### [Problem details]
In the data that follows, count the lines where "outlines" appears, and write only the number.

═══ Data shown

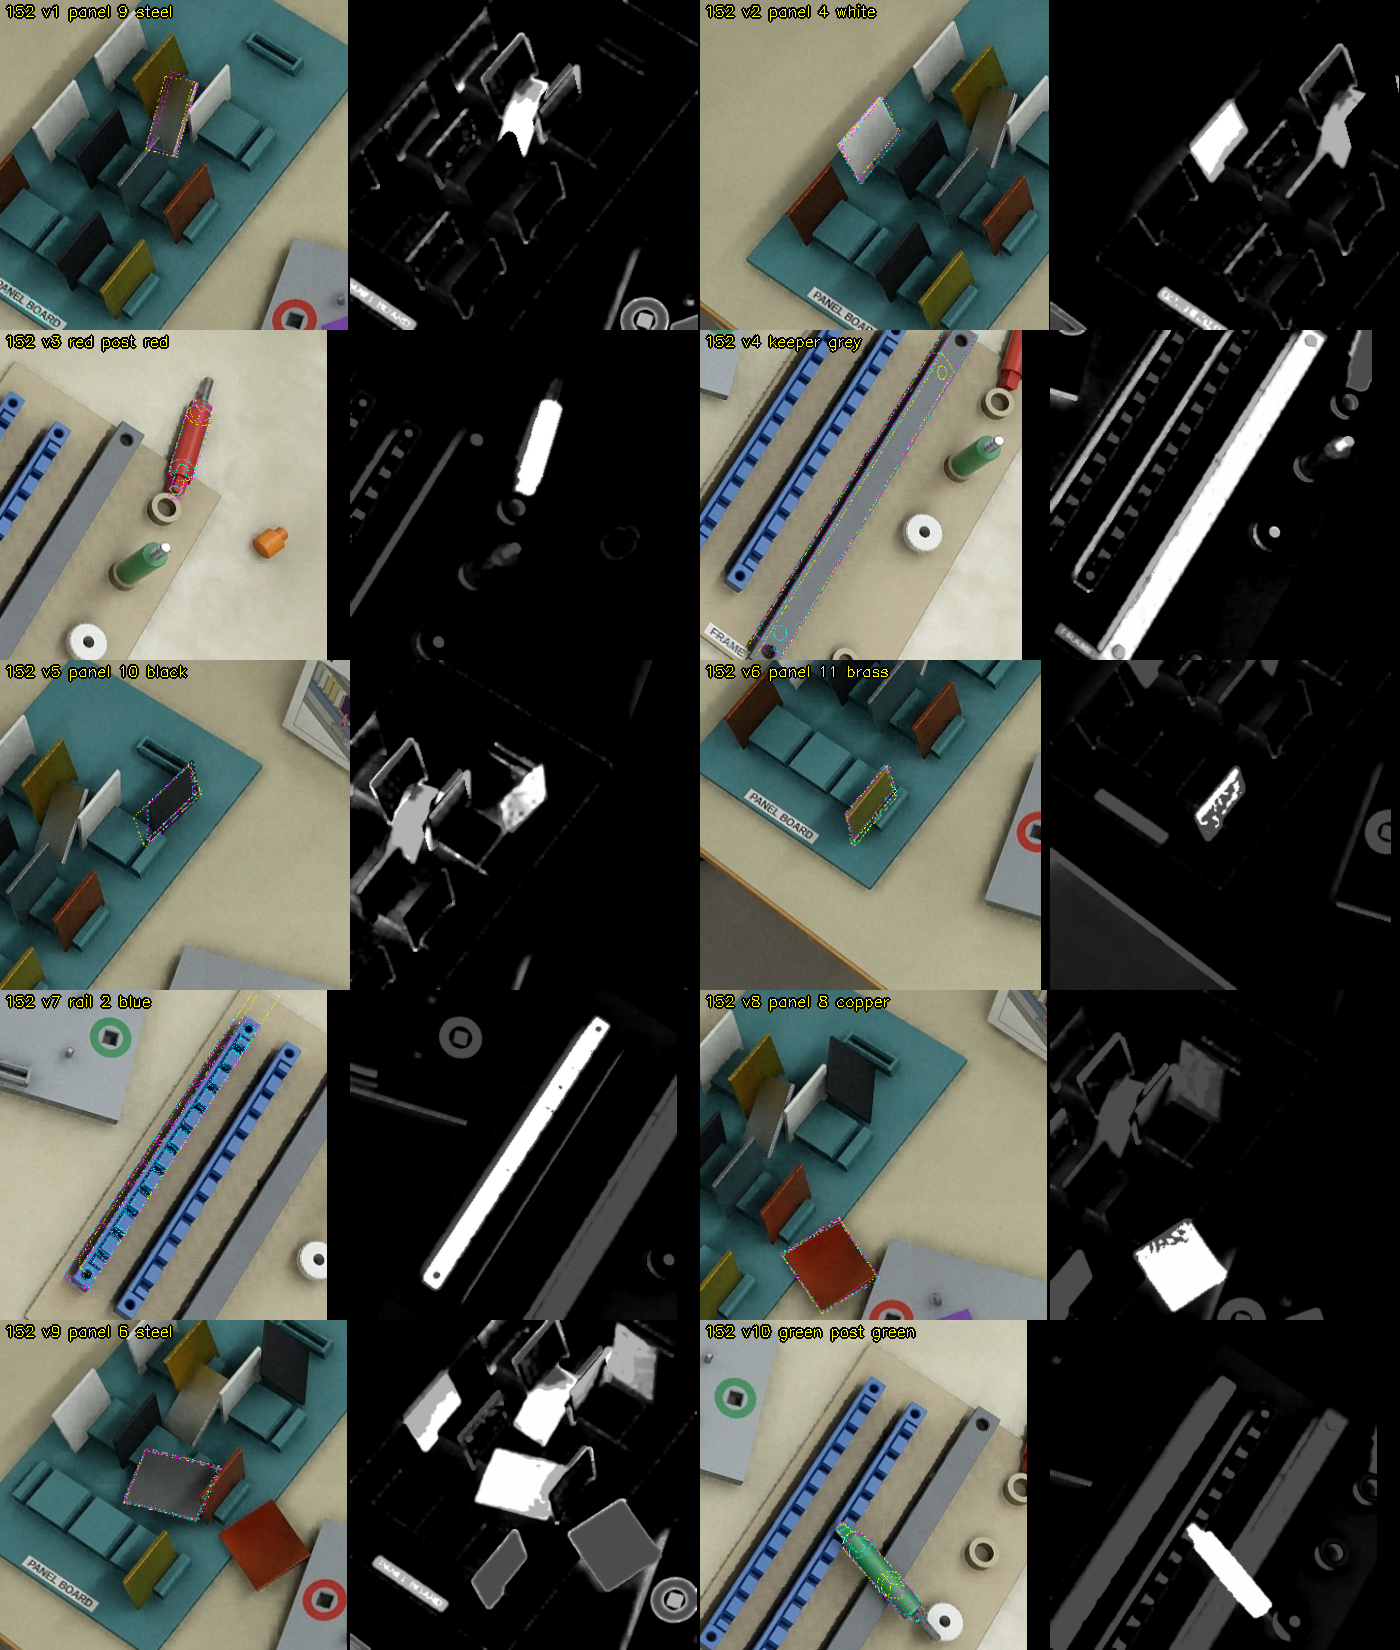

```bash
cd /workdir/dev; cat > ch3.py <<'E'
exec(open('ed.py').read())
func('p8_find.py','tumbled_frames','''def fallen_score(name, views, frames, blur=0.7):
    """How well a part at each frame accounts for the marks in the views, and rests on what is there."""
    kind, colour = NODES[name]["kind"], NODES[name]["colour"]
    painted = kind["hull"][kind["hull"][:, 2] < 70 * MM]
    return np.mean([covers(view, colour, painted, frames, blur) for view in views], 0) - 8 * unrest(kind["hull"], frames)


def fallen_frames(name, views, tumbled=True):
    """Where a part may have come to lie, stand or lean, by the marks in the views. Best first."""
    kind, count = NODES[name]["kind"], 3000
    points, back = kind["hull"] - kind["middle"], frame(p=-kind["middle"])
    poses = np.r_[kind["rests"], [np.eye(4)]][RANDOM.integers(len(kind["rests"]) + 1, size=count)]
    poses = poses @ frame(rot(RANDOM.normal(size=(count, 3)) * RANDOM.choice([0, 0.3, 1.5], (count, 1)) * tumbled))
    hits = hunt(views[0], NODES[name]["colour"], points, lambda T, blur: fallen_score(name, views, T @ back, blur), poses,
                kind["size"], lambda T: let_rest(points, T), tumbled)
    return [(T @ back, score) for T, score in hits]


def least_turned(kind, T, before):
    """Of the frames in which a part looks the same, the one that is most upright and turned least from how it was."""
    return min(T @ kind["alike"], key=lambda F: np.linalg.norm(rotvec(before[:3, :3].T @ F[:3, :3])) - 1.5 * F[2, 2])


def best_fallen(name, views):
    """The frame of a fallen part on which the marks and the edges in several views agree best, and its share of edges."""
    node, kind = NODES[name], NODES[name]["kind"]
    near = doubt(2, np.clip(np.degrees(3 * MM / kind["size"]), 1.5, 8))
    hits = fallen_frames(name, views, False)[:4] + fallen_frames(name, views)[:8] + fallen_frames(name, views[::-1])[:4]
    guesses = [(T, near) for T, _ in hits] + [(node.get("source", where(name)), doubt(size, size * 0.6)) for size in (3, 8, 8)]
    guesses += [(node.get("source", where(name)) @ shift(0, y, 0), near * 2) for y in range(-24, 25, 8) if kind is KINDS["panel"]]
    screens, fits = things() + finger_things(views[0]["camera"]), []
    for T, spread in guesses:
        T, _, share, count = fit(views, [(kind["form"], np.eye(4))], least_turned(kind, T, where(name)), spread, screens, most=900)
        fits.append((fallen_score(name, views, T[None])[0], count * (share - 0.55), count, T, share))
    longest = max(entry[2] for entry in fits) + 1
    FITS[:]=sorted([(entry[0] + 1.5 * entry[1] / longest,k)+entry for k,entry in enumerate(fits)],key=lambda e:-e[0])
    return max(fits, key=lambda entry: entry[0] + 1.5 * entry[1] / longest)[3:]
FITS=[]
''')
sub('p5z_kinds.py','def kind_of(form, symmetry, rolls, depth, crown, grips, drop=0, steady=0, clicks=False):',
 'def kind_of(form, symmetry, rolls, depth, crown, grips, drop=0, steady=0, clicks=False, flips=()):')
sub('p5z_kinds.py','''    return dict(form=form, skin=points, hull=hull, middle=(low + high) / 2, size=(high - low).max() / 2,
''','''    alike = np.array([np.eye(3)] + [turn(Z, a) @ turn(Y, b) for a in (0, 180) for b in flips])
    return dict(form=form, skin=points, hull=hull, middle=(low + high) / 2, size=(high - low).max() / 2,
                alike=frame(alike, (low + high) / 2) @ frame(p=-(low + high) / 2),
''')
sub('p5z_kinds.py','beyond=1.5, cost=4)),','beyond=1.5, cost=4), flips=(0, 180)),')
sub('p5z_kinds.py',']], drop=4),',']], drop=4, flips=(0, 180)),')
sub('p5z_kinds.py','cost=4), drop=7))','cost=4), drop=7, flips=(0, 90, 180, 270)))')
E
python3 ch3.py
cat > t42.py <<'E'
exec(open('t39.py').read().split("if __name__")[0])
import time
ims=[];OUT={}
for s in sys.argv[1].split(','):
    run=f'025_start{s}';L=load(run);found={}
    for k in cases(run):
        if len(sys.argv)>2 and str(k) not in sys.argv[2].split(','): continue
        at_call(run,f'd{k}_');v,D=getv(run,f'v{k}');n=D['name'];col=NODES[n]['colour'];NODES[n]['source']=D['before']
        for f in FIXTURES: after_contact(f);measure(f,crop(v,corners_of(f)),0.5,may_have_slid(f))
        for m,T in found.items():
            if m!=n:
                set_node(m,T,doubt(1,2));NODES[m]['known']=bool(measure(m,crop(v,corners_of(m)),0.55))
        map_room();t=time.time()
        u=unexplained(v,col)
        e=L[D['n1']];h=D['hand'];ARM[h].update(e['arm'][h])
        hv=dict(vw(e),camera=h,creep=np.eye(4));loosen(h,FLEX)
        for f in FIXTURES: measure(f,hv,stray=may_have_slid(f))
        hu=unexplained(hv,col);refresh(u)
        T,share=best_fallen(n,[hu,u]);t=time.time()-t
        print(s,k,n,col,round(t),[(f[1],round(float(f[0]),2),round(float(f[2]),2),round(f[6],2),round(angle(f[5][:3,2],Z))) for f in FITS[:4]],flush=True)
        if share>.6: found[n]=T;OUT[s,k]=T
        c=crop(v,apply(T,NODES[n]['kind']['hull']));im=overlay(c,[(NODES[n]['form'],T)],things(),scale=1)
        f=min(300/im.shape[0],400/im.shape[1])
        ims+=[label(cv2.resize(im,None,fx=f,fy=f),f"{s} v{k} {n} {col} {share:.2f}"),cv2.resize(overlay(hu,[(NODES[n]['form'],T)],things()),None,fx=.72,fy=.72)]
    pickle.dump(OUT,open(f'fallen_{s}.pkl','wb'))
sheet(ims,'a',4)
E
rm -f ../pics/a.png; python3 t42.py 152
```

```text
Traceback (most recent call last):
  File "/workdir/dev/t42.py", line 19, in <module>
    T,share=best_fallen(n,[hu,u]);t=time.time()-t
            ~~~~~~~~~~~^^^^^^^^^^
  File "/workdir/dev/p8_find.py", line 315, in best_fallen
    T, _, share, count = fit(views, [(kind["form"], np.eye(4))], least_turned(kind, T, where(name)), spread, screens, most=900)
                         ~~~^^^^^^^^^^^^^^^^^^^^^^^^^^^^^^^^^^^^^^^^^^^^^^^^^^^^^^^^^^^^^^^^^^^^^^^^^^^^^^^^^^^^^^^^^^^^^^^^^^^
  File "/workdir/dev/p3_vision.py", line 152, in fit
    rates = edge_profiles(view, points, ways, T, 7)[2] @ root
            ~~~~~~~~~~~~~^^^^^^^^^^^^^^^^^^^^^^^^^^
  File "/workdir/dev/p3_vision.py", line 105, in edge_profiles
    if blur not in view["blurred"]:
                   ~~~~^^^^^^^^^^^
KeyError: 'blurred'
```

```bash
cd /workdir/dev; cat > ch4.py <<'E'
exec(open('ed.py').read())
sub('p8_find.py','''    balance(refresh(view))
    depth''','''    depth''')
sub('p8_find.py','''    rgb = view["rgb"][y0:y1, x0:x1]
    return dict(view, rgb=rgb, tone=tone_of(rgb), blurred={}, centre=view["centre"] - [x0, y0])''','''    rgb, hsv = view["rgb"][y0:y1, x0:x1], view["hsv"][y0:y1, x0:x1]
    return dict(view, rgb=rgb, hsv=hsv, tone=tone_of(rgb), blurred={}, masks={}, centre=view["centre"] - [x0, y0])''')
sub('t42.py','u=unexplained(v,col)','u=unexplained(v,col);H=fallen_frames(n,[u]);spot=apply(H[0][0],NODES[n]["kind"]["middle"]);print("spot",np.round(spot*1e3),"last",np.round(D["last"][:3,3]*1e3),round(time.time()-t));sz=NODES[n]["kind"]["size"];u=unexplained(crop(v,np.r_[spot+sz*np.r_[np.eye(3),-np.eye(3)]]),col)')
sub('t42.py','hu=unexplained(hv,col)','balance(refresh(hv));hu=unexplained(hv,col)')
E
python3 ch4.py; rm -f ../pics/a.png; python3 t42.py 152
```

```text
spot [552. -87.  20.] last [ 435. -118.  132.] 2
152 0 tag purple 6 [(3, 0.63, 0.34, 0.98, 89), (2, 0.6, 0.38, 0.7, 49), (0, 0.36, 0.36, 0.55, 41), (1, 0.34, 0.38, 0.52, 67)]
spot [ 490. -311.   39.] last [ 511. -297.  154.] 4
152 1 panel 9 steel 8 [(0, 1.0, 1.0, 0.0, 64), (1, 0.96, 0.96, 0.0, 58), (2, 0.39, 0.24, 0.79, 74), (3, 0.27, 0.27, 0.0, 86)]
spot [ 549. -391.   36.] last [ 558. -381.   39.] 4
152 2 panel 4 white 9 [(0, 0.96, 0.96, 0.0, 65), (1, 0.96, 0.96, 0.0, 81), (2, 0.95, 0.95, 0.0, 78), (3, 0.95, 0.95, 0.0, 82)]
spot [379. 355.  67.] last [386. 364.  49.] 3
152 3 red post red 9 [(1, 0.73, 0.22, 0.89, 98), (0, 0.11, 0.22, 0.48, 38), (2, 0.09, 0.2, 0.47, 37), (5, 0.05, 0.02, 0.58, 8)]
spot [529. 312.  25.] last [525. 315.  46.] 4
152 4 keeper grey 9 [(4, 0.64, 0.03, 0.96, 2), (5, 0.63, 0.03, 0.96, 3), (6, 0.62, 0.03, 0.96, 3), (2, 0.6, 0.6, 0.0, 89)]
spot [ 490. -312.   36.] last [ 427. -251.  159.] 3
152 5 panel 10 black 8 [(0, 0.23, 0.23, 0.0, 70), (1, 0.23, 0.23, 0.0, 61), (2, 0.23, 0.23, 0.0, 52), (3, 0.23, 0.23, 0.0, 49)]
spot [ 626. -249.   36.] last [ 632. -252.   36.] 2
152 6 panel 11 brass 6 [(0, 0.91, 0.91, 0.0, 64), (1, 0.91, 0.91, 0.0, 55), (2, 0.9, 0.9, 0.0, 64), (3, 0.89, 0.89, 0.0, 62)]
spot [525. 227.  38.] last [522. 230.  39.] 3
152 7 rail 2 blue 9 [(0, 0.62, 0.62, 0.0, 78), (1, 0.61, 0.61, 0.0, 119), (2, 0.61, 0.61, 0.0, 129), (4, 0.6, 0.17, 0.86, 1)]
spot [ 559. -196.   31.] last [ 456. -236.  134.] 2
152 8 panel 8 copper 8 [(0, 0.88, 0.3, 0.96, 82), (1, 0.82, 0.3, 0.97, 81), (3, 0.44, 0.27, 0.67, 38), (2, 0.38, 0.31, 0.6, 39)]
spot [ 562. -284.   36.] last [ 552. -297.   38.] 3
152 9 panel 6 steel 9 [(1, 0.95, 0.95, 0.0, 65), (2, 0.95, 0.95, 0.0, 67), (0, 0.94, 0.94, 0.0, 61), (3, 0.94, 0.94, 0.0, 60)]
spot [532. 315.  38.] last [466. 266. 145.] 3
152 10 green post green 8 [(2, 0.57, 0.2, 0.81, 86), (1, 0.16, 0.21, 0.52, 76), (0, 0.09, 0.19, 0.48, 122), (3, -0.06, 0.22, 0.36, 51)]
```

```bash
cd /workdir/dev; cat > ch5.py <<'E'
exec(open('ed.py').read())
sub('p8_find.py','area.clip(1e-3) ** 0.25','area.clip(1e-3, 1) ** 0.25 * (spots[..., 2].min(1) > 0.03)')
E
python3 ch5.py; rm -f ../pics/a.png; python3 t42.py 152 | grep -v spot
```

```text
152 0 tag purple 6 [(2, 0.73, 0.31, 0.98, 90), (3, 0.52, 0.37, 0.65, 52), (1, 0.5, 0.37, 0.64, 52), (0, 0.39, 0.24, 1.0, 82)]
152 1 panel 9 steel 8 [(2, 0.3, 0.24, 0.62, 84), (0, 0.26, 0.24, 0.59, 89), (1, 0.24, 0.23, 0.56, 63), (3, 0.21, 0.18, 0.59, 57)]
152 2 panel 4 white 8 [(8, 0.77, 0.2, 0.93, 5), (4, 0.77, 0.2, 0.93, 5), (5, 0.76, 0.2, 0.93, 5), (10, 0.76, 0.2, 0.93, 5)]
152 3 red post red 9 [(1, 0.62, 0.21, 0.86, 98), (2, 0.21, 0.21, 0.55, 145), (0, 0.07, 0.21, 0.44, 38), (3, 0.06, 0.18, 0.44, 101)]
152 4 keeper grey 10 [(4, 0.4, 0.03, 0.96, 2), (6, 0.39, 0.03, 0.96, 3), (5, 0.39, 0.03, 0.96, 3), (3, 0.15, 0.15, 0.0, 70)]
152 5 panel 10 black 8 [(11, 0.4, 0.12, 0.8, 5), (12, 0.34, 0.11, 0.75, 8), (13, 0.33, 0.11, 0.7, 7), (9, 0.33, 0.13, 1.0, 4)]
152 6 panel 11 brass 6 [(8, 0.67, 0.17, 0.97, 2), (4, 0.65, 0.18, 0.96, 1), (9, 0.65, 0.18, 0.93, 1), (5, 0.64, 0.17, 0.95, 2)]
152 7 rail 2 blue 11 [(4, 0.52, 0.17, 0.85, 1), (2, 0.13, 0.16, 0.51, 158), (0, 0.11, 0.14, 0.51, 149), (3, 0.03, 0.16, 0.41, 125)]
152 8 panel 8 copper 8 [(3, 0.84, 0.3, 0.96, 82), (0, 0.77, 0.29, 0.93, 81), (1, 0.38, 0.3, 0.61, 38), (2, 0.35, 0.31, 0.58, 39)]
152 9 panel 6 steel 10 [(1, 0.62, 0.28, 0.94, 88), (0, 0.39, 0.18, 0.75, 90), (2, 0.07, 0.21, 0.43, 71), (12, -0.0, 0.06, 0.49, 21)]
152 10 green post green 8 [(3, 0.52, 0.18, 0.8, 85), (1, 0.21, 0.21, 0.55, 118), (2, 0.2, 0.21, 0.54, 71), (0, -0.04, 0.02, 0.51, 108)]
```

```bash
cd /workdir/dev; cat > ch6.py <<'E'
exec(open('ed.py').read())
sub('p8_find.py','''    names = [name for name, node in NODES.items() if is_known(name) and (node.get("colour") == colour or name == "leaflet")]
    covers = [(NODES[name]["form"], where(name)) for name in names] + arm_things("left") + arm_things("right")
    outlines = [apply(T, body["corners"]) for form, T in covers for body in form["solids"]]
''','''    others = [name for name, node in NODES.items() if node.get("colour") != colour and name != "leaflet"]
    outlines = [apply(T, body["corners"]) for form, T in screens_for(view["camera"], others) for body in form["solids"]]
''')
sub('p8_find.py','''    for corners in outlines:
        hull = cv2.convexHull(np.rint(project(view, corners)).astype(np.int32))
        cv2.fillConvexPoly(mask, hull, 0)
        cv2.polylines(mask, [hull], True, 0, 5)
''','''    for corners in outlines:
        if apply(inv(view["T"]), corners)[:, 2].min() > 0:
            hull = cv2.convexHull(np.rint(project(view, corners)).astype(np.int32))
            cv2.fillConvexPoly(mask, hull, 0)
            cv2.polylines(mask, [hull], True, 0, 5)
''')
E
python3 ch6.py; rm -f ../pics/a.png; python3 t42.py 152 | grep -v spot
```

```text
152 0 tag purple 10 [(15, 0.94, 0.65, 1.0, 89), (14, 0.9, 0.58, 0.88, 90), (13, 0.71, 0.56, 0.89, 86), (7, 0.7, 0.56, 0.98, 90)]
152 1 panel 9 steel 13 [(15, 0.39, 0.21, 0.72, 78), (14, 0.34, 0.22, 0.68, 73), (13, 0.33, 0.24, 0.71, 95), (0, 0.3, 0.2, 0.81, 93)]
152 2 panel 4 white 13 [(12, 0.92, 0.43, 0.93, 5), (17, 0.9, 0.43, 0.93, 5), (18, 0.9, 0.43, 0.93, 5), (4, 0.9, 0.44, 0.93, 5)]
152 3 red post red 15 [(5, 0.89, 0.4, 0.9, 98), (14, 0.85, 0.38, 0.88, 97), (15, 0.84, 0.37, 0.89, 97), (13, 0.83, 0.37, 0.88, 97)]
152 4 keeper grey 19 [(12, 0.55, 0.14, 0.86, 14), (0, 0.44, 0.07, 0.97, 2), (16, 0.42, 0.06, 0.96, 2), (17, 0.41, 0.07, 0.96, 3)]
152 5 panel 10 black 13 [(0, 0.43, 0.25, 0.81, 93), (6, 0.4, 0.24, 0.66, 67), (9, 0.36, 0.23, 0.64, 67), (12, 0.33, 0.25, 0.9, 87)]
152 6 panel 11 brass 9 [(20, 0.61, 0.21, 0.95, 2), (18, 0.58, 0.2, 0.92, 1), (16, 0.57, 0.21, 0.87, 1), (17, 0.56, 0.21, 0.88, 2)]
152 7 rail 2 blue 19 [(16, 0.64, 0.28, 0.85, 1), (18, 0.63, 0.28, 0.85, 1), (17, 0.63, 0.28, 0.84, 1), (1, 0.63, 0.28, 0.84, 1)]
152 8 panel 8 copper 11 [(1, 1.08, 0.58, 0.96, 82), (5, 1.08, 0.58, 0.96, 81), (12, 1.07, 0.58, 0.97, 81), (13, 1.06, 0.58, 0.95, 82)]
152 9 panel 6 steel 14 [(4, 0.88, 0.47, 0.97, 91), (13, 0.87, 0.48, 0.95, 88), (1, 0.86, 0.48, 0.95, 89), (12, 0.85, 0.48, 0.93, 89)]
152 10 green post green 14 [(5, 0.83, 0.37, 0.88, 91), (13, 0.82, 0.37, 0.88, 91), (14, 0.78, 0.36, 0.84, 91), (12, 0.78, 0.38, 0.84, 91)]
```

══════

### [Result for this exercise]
4